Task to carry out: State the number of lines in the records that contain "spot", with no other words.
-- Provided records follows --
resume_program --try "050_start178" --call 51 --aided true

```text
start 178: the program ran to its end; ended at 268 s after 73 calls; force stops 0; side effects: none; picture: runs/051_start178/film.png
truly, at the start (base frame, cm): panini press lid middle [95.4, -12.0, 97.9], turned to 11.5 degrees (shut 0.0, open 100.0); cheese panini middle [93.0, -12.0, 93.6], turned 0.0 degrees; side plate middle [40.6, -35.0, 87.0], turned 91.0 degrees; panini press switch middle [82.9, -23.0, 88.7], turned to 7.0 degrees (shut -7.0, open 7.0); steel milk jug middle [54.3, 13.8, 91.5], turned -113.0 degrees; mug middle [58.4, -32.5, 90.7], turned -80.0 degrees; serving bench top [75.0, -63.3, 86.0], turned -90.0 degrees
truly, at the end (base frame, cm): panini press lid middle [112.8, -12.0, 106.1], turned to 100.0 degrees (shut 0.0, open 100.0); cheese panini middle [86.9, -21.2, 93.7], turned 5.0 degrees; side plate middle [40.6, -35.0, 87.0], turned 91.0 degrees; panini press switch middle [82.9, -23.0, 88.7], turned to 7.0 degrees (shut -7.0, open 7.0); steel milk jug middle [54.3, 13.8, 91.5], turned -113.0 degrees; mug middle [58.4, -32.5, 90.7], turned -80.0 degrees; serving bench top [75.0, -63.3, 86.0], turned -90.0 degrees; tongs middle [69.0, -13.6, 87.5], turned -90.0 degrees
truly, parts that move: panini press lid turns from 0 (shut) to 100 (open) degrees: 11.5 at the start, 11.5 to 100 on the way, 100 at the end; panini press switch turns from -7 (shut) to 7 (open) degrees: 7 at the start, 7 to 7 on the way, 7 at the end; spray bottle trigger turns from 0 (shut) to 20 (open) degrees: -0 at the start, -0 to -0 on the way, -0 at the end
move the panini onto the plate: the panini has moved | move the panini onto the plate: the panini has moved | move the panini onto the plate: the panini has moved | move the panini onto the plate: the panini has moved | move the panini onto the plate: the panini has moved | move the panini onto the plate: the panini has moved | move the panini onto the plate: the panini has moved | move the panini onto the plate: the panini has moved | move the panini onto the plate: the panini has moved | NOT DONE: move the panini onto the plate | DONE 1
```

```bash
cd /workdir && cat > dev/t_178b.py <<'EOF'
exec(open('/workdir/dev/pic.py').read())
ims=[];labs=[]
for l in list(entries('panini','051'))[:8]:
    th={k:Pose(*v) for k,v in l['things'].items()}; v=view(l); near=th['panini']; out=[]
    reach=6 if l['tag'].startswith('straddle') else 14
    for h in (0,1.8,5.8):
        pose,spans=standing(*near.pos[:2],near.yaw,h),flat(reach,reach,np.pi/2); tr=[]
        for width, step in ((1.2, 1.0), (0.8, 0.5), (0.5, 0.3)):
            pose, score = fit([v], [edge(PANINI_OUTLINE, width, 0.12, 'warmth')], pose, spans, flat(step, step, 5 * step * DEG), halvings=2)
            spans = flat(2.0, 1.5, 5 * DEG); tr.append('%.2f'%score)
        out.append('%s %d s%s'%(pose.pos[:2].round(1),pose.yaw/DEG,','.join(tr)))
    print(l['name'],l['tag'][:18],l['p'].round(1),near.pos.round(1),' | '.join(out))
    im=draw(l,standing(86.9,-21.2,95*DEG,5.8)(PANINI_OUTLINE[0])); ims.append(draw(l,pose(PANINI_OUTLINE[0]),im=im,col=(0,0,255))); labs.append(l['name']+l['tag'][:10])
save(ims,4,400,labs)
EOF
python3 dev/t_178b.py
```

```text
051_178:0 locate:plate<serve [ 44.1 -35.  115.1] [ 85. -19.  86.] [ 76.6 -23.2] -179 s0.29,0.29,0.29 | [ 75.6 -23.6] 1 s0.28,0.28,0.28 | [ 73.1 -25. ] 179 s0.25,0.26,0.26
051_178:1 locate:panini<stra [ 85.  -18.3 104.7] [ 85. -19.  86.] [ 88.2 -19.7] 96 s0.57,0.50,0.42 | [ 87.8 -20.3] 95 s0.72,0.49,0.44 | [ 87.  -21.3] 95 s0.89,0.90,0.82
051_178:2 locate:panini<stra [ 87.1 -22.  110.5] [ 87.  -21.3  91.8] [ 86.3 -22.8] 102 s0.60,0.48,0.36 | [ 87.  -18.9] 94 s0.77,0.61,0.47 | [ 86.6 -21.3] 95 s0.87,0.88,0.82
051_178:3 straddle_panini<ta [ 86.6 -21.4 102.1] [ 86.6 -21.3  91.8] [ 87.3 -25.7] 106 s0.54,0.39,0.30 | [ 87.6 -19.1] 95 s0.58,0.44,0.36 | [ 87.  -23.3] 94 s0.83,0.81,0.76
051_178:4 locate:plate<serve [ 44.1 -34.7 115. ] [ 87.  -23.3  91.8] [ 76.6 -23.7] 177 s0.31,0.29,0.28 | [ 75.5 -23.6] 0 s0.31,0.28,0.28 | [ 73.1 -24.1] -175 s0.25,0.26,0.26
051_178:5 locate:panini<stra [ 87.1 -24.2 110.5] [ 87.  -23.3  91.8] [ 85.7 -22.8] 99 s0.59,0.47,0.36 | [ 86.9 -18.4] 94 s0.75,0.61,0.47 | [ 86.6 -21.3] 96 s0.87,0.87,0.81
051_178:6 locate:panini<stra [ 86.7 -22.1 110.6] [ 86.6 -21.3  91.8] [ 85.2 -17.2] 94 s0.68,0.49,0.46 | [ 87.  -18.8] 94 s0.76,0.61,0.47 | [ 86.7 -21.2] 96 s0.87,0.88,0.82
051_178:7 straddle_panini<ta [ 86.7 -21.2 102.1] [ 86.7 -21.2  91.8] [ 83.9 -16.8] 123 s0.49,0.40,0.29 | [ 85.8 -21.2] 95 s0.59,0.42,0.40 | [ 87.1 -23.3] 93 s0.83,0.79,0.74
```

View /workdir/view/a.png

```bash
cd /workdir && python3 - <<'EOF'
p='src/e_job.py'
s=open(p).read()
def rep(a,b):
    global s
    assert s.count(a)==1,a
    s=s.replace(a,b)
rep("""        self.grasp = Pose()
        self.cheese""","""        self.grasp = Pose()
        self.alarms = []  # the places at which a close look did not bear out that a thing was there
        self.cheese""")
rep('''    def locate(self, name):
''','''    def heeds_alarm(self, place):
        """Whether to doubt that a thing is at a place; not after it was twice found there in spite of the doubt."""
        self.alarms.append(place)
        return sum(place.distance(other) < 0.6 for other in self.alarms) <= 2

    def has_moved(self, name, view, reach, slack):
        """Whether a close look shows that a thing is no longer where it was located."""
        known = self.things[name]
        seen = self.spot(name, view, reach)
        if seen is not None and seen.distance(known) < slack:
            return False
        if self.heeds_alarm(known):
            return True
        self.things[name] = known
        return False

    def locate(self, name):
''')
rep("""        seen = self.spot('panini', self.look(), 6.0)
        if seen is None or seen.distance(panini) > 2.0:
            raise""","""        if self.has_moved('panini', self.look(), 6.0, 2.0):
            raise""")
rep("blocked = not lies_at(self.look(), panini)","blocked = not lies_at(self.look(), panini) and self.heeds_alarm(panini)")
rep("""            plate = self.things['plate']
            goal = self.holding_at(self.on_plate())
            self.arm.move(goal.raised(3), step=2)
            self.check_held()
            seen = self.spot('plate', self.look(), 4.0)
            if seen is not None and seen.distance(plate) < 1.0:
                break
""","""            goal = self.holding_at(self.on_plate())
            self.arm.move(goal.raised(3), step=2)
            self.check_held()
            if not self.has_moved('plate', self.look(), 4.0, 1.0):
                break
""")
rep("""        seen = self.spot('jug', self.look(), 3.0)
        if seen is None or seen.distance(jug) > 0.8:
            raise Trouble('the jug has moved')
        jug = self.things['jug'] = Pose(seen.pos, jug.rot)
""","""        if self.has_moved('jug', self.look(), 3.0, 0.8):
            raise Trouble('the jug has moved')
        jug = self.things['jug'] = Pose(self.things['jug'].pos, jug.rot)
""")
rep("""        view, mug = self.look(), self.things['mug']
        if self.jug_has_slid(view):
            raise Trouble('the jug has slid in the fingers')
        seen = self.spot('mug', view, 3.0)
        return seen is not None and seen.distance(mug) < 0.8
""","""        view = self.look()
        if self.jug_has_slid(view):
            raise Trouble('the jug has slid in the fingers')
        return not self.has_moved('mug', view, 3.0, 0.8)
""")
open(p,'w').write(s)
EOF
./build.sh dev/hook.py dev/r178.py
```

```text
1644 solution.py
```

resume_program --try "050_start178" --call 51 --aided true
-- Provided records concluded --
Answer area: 5